203 S.W.2d 597 | Tenn. | 1947
The sole question for determination on this appeal is whether a foreign judgment for alimony which the husband has not paid after becoming due is enforceable in this state by contempt proceedings to the same extent as if such judgment had been originally rendered in this state, or whether such accrued unpaid alimony will in this state be treated merely as a debt collectible solely by execution when reduced to a money judgment.

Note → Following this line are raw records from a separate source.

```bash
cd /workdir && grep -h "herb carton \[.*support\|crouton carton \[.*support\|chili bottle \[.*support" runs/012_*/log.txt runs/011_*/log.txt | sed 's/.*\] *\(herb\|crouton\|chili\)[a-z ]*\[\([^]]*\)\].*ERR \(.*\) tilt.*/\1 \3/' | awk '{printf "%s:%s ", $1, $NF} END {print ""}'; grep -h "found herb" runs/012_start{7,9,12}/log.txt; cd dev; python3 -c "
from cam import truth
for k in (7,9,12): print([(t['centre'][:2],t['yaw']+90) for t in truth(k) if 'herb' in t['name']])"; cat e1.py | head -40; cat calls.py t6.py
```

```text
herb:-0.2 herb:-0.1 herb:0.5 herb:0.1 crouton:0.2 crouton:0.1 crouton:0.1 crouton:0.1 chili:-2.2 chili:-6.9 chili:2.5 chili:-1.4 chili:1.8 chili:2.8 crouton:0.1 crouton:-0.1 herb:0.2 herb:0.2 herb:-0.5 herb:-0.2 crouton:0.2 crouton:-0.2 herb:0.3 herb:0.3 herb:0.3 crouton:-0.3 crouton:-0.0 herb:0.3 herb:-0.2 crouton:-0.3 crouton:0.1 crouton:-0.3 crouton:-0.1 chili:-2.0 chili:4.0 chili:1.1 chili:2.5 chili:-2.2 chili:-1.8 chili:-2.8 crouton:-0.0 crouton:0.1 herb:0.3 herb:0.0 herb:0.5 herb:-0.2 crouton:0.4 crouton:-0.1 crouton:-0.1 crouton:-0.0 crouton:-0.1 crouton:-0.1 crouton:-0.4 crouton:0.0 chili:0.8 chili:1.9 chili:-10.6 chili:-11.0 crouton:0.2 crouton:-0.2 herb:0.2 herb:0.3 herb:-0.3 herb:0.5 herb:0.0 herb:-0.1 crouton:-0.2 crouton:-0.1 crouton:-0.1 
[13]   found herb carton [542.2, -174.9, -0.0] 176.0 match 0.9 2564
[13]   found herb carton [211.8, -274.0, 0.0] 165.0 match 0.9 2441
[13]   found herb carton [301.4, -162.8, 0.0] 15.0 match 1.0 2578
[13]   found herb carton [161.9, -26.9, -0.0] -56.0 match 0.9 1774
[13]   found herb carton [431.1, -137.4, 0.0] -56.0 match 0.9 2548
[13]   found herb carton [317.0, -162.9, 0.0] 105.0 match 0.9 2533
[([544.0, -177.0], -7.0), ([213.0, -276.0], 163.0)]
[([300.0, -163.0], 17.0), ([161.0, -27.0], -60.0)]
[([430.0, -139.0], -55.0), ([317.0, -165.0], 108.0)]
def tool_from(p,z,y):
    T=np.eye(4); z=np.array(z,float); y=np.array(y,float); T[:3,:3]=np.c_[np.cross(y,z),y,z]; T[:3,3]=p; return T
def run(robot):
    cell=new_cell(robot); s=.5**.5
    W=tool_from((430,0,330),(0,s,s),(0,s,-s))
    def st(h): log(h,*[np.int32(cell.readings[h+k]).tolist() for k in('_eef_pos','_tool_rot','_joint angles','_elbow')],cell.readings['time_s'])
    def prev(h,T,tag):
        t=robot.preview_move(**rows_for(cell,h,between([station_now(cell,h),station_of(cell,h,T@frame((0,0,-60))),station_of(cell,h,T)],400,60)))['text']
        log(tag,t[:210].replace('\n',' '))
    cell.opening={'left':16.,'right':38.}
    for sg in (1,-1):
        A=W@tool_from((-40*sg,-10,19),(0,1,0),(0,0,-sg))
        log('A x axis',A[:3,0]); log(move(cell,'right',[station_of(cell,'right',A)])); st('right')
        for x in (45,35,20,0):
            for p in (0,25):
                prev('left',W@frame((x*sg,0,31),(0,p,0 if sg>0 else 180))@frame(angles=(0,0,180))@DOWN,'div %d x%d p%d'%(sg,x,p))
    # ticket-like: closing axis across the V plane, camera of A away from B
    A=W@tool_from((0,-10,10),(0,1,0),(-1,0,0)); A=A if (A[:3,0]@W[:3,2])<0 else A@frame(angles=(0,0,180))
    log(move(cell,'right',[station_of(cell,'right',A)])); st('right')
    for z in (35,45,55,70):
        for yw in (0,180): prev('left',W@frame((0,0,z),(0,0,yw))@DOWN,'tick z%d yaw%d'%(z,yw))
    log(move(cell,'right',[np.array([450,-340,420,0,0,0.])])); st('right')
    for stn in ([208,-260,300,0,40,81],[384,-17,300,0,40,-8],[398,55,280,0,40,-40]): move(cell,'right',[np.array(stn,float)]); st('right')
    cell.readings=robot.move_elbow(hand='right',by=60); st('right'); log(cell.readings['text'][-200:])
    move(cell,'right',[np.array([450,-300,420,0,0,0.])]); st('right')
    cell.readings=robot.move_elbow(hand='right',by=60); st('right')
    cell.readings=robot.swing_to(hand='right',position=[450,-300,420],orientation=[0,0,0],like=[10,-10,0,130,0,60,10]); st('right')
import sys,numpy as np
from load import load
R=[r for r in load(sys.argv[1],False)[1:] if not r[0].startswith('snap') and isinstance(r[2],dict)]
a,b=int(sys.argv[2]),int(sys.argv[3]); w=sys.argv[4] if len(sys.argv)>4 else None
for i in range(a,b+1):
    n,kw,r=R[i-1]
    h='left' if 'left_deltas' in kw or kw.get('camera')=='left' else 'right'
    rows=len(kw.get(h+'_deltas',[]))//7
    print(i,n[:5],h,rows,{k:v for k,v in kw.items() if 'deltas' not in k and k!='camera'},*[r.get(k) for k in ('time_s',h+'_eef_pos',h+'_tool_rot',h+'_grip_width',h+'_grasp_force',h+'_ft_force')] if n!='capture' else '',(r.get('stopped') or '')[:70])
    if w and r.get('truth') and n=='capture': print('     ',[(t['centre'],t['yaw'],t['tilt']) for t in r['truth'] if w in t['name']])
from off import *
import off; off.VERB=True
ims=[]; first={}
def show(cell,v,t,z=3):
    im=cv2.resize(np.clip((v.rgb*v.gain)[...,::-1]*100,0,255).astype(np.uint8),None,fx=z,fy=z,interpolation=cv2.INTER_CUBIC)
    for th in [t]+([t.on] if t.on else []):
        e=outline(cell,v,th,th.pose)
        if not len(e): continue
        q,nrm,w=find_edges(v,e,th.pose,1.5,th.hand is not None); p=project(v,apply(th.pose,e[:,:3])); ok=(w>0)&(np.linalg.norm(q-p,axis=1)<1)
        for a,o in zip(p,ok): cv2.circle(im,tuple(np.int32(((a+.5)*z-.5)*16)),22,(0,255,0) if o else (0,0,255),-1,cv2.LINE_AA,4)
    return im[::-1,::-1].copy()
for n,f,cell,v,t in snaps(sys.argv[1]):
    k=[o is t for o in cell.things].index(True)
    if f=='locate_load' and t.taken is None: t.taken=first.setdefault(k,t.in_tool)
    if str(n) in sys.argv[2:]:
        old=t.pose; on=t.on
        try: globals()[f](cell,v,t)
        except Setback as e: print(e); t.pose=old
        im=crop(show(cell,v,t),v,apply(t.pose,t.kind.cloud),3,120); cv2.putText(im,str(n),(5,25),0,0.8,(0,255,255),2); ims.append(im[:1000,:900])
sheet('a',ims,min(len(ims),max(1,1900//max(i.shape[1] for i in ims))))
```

The question is conceded to be one of first impression in this court, and arises upon the following facts: In 1933 the Superior Court of Fulton County, Georgia, which court had jurisdiction of the person and of the subject matter of the litigants, granted Mrs. Edith M. Thones a divorce from W.H. Thones, and this decree ordered him to pay her alimony of $50 per month. He came to Tennessee and, disregarding the judgment and order of the Georgia Court, has made no payment thereon to Mrs. Thones since July of 1936. He has no visible property subject to execution, and has arranged with his employer to pay his salary in advance. The result is that garnishment is totally ineffective. Mrs. Thones, who is a resident of Florida, sued in the Chancery Court of Shelby County for a money judgment against Thones for all installments *126 of alimony accrued since July, 1936, and for such general relief "to which she may be entitled under and by virtue of the premises." An alimony award by a Georgia Court is enforceable in Georgia by contempt proceedings.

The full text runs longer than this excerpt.